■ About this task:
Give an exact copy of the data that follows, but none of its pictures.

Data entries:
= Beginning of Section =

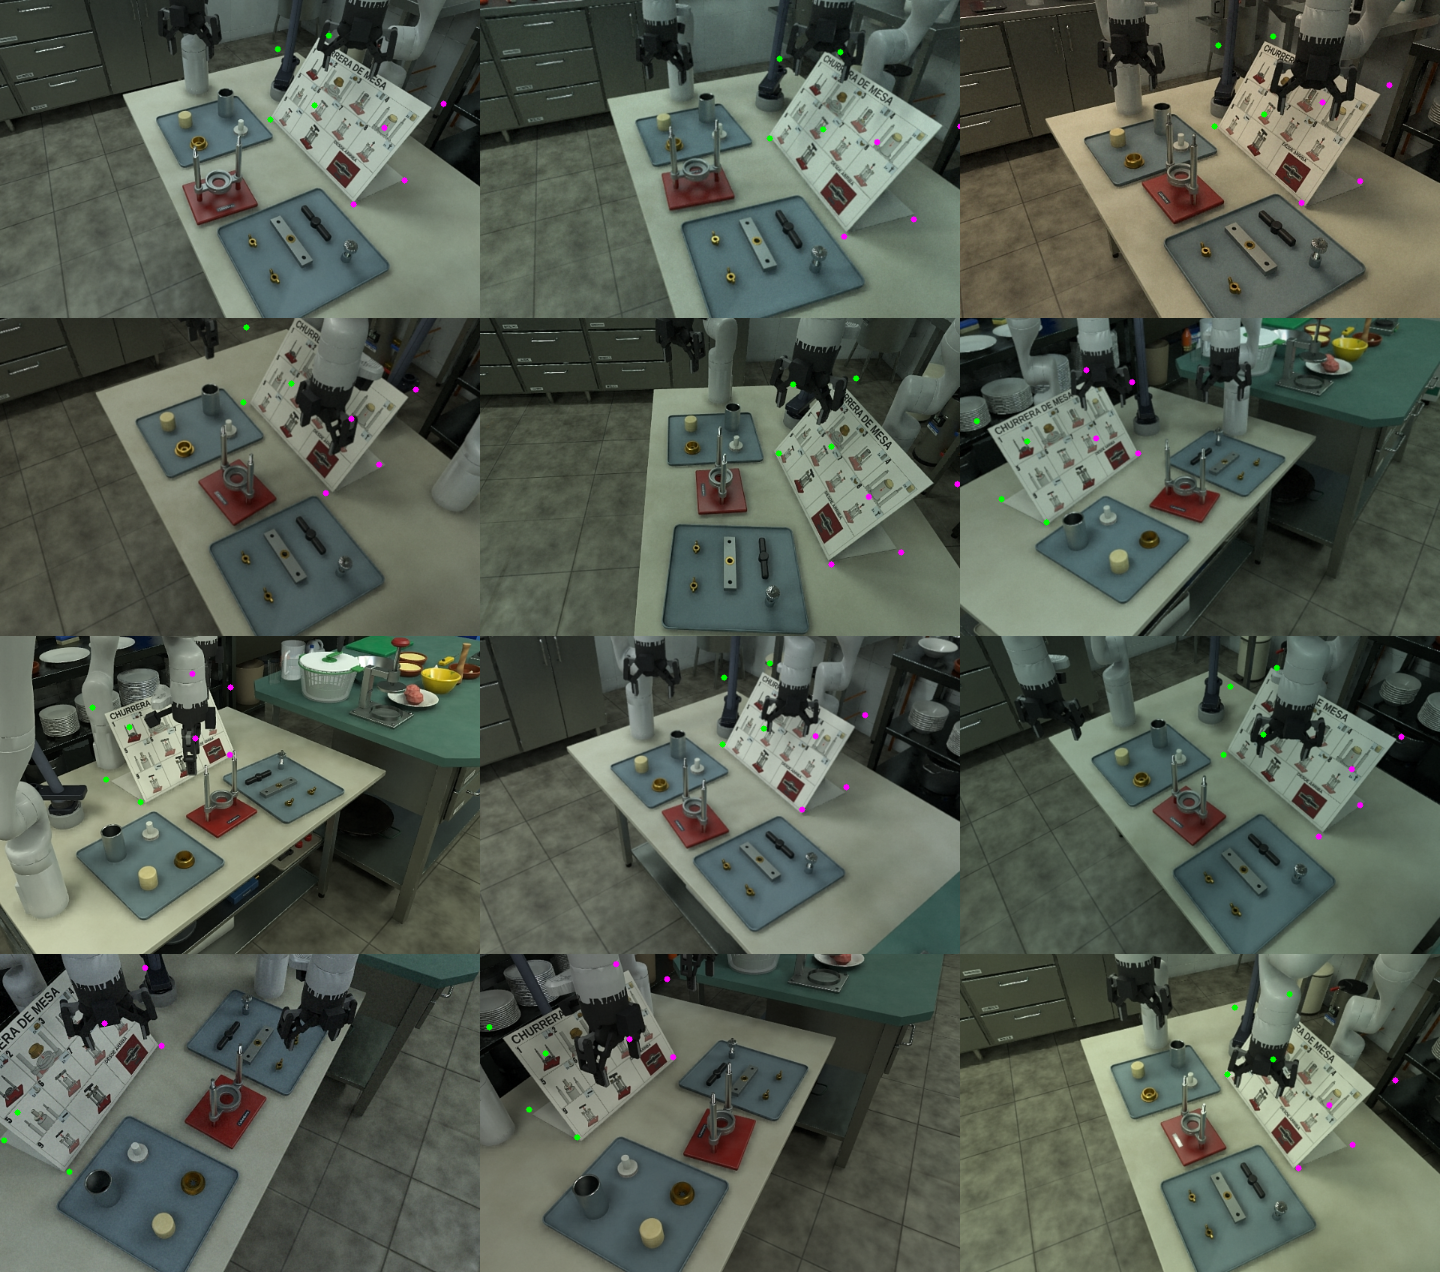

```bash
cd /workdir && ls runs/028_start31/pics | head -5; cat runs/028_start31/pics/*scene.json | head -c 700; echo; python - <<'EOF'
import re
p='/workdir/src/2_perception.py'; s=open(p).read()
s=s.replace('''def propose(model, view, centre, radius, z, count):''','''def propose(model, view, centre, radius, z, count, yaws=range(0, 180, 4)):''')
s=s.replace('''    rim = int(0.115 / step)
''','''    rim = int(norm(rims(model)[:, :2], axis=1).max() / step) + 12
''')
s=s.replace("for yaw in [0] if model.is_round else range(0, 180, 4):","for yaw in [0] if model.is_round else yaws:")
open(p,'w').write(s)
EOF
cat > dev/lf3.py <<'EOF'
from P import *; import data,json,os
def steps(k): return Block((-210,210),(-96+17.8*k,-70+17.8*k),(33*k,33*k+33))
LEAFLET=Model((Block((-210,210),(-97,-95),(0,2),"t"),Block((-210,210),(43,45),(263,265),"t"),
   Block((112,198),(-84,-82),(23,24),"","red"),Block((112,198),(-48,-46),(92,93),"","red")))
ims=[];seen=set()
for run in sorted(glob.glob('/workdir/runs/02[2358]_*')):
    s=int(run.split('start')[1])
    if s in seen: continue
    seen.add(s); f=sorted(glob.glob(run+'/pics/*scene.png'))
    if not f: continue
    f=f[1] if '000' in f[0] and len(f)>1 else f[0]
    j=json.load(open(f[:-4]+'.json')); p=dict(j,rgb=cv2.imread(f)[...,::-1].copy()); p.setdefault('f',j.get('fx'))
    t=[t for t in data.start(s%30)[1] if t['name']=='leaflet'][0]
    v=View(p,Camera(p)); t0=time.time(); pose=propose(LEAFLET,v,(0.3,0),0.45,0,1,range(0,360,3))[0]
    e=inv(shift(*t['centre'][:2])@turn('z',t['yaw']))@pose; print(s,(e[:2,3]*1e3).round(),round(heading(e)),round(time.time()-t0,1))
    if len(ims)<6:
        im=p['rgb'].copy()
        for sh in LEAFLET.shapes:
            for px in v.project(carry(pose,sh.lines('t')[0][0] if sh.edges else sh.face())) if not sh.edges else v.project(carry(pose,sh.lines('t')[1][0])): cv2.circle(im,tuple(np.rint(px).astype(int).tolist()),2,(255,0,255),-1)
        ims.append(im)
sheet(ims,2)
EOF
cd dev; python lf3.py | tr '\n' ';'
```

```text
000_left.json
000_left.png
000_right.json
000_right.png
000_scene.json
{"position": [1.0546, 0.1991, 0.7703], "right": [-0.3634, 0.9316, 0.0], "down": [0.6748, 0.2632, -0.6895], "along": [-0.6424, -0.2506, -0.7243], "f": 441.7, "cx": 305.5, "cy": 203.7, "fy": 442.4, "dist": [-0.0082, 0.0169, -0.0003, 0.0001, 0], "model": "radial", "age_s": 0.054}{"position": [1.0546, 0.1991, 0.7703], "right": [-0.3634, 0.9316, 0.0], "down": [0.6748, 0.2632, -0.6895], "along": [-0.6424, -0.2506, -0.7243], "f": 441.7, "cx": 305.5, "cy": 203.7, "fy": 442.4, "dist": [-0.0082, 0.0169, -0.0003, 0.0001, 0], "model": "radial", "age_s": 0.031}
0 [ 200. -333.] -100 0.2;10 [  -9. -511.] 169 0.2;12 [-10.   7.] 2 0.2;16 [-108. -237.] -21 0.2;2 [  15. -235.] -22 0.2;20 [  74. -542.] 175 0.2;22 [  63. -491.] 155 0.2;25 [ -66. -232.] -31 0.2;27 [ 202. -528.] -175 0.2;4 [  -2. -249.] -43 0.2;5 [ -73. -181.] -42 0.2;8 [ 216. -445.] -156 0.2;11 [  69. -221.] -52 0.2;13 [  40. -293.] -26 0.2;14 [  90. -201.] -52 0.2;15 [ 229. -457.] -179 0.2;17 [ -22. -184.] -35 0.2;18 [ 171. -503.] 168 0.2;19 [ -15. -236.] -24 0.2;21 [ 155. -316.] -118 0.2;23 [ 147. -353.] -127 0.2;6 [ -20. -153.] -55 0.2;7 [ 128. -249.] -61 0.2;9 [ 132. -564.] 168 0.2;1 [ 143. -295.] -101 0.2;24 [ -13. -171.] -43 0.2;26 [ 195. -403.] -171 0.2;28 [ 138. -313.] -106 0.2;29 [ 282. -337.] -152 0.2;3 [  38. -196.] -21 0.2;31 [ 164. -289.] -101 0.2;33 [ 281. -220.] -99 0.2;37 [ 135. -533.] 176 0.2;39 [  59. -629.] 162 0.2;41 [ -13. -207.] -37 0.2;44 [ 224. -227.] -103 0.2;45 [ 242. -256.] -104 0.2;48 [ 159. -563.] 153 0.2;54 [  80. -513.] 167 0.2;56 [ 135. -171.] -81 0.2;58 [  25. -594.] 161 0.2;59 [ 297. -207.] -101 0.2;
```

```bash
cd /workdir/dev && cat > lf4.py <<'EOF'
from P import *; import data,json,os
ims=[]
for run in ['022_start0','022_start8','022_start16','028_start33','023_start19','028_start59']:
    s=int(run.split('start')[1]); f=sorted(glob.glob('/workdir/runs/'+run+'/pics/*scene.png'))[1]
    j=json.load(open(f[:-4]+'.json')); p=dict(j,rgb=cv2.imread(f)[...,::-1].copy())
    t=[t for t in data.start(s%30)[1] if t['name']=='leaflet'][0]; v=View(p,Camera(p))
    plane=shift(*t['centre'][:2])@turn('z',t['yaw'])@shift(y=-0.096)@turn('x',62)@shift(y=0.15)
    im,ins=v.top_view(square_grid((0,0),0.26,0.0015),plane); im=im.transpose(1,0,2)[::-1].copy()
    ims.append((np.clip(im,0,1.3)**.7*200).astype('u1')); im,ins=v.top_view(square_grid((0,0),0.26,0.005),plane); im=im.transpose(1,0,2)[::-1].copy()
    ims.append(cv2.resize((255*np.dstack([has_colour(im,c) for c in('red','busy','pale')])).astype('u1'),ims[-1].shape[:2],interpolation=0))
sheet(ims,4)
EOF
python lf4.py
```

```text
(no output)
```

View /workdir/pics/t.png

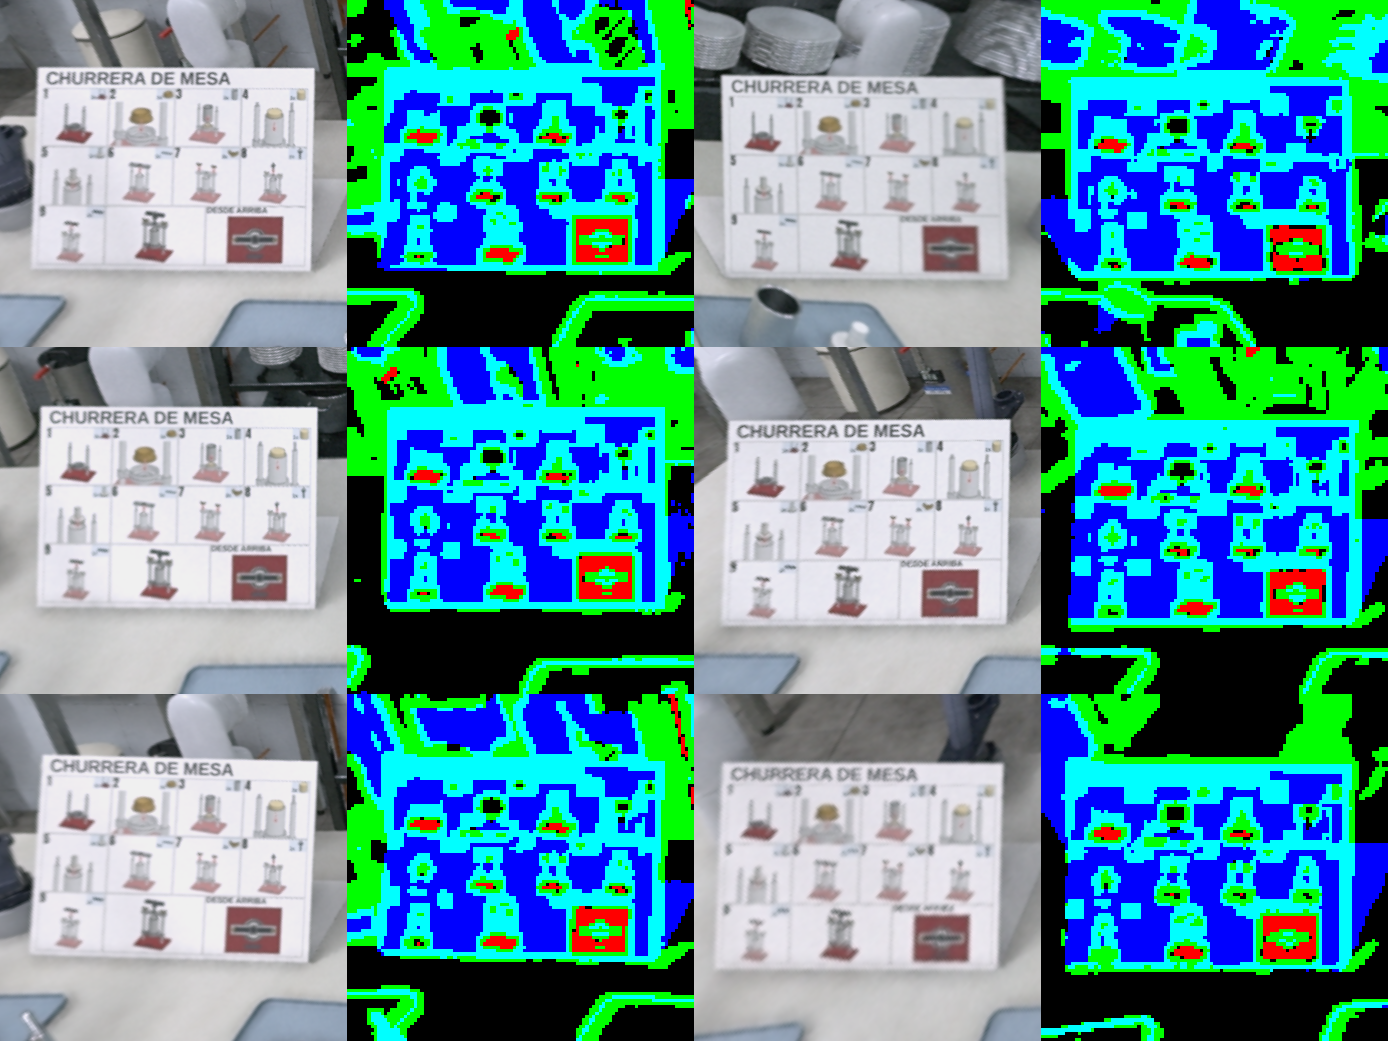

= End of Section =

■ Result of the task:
```bash
cd /workdir && ls runs/028_start31/pics | head -5; cat runs/028_start31/pics/*scene.json | head -c 700; echo; python - <<'EOF'
import re
p='/workdir/src/2_perception.py'; s=open(p).read()
s=s.replace('''def propose(model, view, centre, radius, z, count):''','''def propose(model, view, centre, radius, z, count, yaws=range(0, 180, 4)):''')
s=s.replace('''    rim = int(0.115 / step)
''','''    rim = int(norm(rims(model)[:, :2], axis=1).max() / step) + 12
''')
s=s.replace("for yaw in [0] if model.is_round else range(0, 180, 4):","for yaw in [0] if model.is_round else yaws:")
open(p,'w').write(s)
EOF
cat > dev/lf3.py <<'EOF'
from P import *; import data,json,os
def steps(k): return Block((-210,210),(-96+17.8*k,-70+17.8*k),(33*k,33*k+33))
LEAFLET=Model((Block((-210,210),(-97,-95),(0,2),"t"),Block((-210,210),(43,45),(263,265),"t"),
   Block((112,198),(-84,-82),(23,24),"","red"),Block((112,198),(-48,-46),(92,93),"","red")))
ims=[];seen=set()
for run in sorted(glob.glob('/workdir/runs/02[2358]_*')):
    s=int(run.split('start')[1])
    if s in seen: continue
    seen.add(s); f=sorted(glob.glob(run+'/pics/*scene.png'))
    if not f: continue
    f=f[1] if '000' in f[0] and len(f)>1 else f[0]
    j=json.load(open(f[:-4]+'.json')); p=dict(j,rgb=cv2.imread(f)[...,::-1].copy()); p.setdefault('f',j.get('fx'))
    t=[t for t in data.start(s%30)[1] if t['name']=='leaflet'][0]
    v=View(p,Camera(p)); t0=time.time(); pose=propose(LEAFLET,v,(0.3,0),0.45,0,1,range(0,360,3))[0]
    e=inv(shift(*t['centre'][:2])@turn('z',t['yaw']))@pose; print(s,(e[:2,3]*1e3).round(),round(heading(e)),round(time.time()-t0,1))
    if len(ims)<6:
        im=p['rgb'].copy()
        for sh in LEAFLET.shapes:
            for px in v.project(carry(pose,sh.lines('t')[0][0] if sh.edges else sh.face())) if not sh.edges else v.project(carry(pose,sh.lines('t')[1][0])): cv2.circle(im,tuple(np.rint(px).astype(int).tolist()),2,(255,0,255),-1)
        ims.append(im)
sheet(ims,2)
EOF
cd dev; python lf3.py | tr '\n' ';'
```

```text
000_left.json
000_left.png
000_right.json
000_right.png
000_scene.json
{"position": [1.0546, 0.1991, 0.7703], "right": [-0.3634, 0.9316, 0.0], "down": [0.6748, 0.2632, -0.6895], "along": [-0.6424, -0.2506, -0.7243], "f": 441.7, "cx": 305.5, "cy": 203.7, "fy": 442.4, "dist": [-0.0082, 0.0169, -0.0003, 0.0001, 0], "model": "radial", "age_s": 0.054}{"position": [1.0546, 0.1991, 0.7703], "right": [-0.3634, 0.9316, 0.0], "down": [0.6748, 0.2632, -0.6895], "along": [-0.6424, -0.2506, -0.7243], "f": 441.7, "cx": 305.5, "cy": 203.7, "fy": 442.4, "dist": [-0.0082, 0.0169, -0.0003, 0.0001, 0], "model": "radial", "age_s": 0.031}
0 [ 200. -333.] -100 0.2;10 [  -9. -511.] 169 0.2;12 [-10.   7.] 2 0.2;16 [-108. -237.] -21 0.2;2 [  15. -235.] -22 0.2;20 [  74. -542.] 175 0.2;22 [  63. -491.] 155 0.2;25 [ -66. -232.] -31 0.2;27 [ 202. -528.] -175 0.2;4 [  -2. -249.] -43 0.2;5 [ -73. -181.] -42 0.2;8 [ 216. -445.] -156 0.2;11 [  69. -221.] -52 0.2;13 [  40. -293.] -26 0.2;14 [  90. -201.] -52 0.2;15 [ 229. -457.] -179 0.2;17 [ -22. -184.] -35 0.2;18 [ 171. -503.] 168 0.2;19 [ -15. -236.] -24 0.2;21 [ 155. -316.] -118 0.2;23 [ 147. -353.] -127 0.2;6 [ -20. -153.] -55 0.2;7 [ 128. -249.] -61 0.2;9 [ 132. -564.] 168 0.2;1 [ 143. -295.] -101 0.2;24 [ -13. -171.] -43 0.2;26 [ 195. -403.] -171 0.2;28 [ 138. -313.] -106 0.2;29 [ 282. -337.] -152 0.2;3 [  38. -196.] -21 0.2;31 [ 164. -289.] -101 0.2;33 [ 281. -220.] -99 0.2;37 [ 135. -533.] 176 0.2;39 [  59. -629.] 162 0.2;41 [ -13. -207.] -37 0.2;44 [ 224. -227.] -103 0.2;45 [ 242. -256.] -104 0.2;48 [ 159. -563.] 153 0.2;54 [  80. -513.] 167 0.2;56 [ 135. -171.] -81 0.2;58 [  25. -594.] 161 0.2;59 [ 297. -207.] -101 0.2;
```

```bash
cd /workdir/dev && cat > lf4.py <<'EOF'
from P import *; import data,json,os
ims=[]
for run in ['022_start0','022_start8','022_start16','028_start33','023_start19','028_start59']:
    s=int(run.split('start')[1]); f=sorted(glob.glob('/workdir/runs/'+run+'/pics/*scene.png'))[1]
    j=json.load(open(f[:-4]+'.json')); p=dict(j,rgb=cv2.imread(f)[...,::-1].copy())
    t=[t for t in data.start(s%30)[1] if t['name']=='leaflet'][0]; v=View(p,Camera(p))
    plane=shift(*t['centre'][:2])@turn('z',t['yaw'])@shift(y=-0.096)@turn('x',62)@shift(y=0.15)
    im,ins=v.top_view(square_grid((0,0),0.26,0.0015),plane); im=im.transpose(1,0,2)[::-1].copy()
    ims.append((np.clip(im,0,1.3)**.7*200).astype('u1')); im,ins=v.top_view(square_grid((0,0),0.26,0.005),plane); im=im.transpose(1,0,2)[::-1].copy()
    ims.append(cv2.resize((255*np.dstack([has_colour(im,c) for c in('red','busy','pale')])).astype('u1'),ims[-1].shape[:2],interpolation=0))
sheet(ims,4)
EOF
python lf4.py
```

```text
(no output)
```

View /workdir/pics/t.png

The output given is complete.